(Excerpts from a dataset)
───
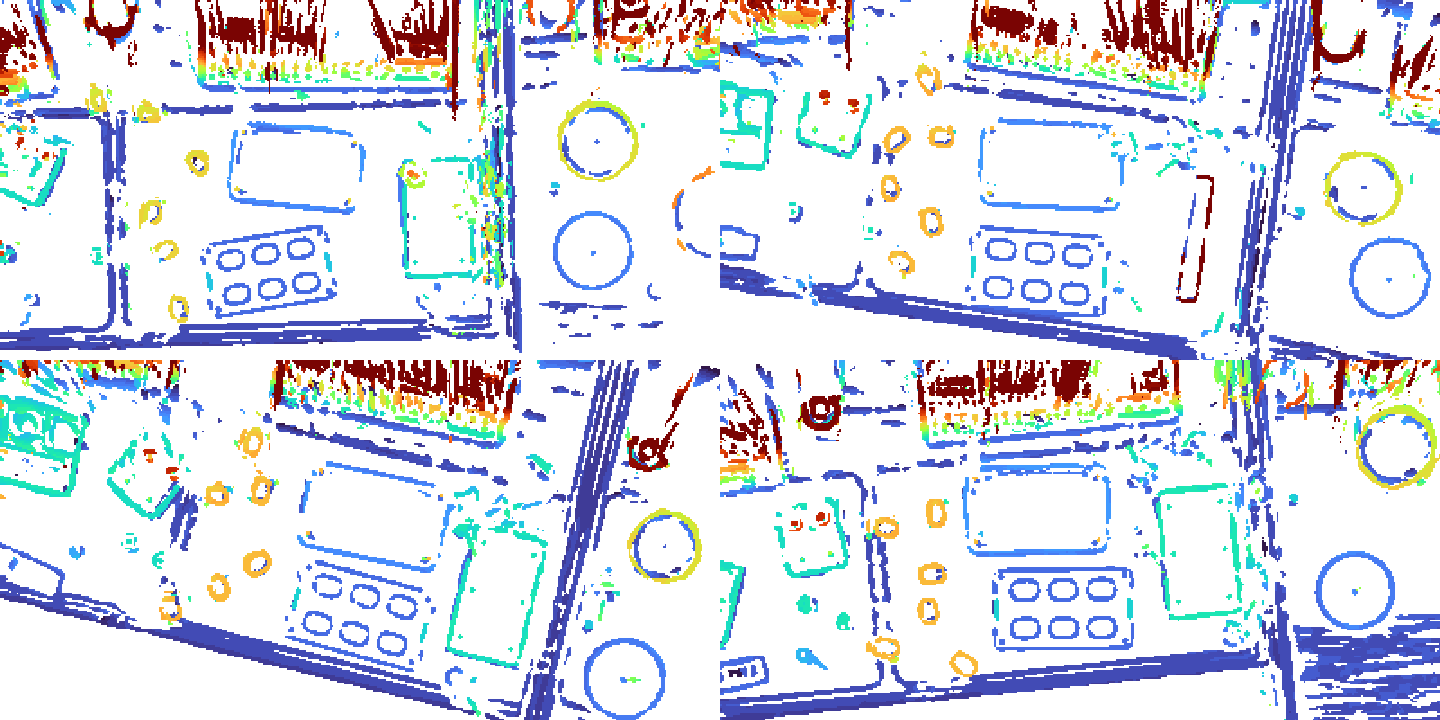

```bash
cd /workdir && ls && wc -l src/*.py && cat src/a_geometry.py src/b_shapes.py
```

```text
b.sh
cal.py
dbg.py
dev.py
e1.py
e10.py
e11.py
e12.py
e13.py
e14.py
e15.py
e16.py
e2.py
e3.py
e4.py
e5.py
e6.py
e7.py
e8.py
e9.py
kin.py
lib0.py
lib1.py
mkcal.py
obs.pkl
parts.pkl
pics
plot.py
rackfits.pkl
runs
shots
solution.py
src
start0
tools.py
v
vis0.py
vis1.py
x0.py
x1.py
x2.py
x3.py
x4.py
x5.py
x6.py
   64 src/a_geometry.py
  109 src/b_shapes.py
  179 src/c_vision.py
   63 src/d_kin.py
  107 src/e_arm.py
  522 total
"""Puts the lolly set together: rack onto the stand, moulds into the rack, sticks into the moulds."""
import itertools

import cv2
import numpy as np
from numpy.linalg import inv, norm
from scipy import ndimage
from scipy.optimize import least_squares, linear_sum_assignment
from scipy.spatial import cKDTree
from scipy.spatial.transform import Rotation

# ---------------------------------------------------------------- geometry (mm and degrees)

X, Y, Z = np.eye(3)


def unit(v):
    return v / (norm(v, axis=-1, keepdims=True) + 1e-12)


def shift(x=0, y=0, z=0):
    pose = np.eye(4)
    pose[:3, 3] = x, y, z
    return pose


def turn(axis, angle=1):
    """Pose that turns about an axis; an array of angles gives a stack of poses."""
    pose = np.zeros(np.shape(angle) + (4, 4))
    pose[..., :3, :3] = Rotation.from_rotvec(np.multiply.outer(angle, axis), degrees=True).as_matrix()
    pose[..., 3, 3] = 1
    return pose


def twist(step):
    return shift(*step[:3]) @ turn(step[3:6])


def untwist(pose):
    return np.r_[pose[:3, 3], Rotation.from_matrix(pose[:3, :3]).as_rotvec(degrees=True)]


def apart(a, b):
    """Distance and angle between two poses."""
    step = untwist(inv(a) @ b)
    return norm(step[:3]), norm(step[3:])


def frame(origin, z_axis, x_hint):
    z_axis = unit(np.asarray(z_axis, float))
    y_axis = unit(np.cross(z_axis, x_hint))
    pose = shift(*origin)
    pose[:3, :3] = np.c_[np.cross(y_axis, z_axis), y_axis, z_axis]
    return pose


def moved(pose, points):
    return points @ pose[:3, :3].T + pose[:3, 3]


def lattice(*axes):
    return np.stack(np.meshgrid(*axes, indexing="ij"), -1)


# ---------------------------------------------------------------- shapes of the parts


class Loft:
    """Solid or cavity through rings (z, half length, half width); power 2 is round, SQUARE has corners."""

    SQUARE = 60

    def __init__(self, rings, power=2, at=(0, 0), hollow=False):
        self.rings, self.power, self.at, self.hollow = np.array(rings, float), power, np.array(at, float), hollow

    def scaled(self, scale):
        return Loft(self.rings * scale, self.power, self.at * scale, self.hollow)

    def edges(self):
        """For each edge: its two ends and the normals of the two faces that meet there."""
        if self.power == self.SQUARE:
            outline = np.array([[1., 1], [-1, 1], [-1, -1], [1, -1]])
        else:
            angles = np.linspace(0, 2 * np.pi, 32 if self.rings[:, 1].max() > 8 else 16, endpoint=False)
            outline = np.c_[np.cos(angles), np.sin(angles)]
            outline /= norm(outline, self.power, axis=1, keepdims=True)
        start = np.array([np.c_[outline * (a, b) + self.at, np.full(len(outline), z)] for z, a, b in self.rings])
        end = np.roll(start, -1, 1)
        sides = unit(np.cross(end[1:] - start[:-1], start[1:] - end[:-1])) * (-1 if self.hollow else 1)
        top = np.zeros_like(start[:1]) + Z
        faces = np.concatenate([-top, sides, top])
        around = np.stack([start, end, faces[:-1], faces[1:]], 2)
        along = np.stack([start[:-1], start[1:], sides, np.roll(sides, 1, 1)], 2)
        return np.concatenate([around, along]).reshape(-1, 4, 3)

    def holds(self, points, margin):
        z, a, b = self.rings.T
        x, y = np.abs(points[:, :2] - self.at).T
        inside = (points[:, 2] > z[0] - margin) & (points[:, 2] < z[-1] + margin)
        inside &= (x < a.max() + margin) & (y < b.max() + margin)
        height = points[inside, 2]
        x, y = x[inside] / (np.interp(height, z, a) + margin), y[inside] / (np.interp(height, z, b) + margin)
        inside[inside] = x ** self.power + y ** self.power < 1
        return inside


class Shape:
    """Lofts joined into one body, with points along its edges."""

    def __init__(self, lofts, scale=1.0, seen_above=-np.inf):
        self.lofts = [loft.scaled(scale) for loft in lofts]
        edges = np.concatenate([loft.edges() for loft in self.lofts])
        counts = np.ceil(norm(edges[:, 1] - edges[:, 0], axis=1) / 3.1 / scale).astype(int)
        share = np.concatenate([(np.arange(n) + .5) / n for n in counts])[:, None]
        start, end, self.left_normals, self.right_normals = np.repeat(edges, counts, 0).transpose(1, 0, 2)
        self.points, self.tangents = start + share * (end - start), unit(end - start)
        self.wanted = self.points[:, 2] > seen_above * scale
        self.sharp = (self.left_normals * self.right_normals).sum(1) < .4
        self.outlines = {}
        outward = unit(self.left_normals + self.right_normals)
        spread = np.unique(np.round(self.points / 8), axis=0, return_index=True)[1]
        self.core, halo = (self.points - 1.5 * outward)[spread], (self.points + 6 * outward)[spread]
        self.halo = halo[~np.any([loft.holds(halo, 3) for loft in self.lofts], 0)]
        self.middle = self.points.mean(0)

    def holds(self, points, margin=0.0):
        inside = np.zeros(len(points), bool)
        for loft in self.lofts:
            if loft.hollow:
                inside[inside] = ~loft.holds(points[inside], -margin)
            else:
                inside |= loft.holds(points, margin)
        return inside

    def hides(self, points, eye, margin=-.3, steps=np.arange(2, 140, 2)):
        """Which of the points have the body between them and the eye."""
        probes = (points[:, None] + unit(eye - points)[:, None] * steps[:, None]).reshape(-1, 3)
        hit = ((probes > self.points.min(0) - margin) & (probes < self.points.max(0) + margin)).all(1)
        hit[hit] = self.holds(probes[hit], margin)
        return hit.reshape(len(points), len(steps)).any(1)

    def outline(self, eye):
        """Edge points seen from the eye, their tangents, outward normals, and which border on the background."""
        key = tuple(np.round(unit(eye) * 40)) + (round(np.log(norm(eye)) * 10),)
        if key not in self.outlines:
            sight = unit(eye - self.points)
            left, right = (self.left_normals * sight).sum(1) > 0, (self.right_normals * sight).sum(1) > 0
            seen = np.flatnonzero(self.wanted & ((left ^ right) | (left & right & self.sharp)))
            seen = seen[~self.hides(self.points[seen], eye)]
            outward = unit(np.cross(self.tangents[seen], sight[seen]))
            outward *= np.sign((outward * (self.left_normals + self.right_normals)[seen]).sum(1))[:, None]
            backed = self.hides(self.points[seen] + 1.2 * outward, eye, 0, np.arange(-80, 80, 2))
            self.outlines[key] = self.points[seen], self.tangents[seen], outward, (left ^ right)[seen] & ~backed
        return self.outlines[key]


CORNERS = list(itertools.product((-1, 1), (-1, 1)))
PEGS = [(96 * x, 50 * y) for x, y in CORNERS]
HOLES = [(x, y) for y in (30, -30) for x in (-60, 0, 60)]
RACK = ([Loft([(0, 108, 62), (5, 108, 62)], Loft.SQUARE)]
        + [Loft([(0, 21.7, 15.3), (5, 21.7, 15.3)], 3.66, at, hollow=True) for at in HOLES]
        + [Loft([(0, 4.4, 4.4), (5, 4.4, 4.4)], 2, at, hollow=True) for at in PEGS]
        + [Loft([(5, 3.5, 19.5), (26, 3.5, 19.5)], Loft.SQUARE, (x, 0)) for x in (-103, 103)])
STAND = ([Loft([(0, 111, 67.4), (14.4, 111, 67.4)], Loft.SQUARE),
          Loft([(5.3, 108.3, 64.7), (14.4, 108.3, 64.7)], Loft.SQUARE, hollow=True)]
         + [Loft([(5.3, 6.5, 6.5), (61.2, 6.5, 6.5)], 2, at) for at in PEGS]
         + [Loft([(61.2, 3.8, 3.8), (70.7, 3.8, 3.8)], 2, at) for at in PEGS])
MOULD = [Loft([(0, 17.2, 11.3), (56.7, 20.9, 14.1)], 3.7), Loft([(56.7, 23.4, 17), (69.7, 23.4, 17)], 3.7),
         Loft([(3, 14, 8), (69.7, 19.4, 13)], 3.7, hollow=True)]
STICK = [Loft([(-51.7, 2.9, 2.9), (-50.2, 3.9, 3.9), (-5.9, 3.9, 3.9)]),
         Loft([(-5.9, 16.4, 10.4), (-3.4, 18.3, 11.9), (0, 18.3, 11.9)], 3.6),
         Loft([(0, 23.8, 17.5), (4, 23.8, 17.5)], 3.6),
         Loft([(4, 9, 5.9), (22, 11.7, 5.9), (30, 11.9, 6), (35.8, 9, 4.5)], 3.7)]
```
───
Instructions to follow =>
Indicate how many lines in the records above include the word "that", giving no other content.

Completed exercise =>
2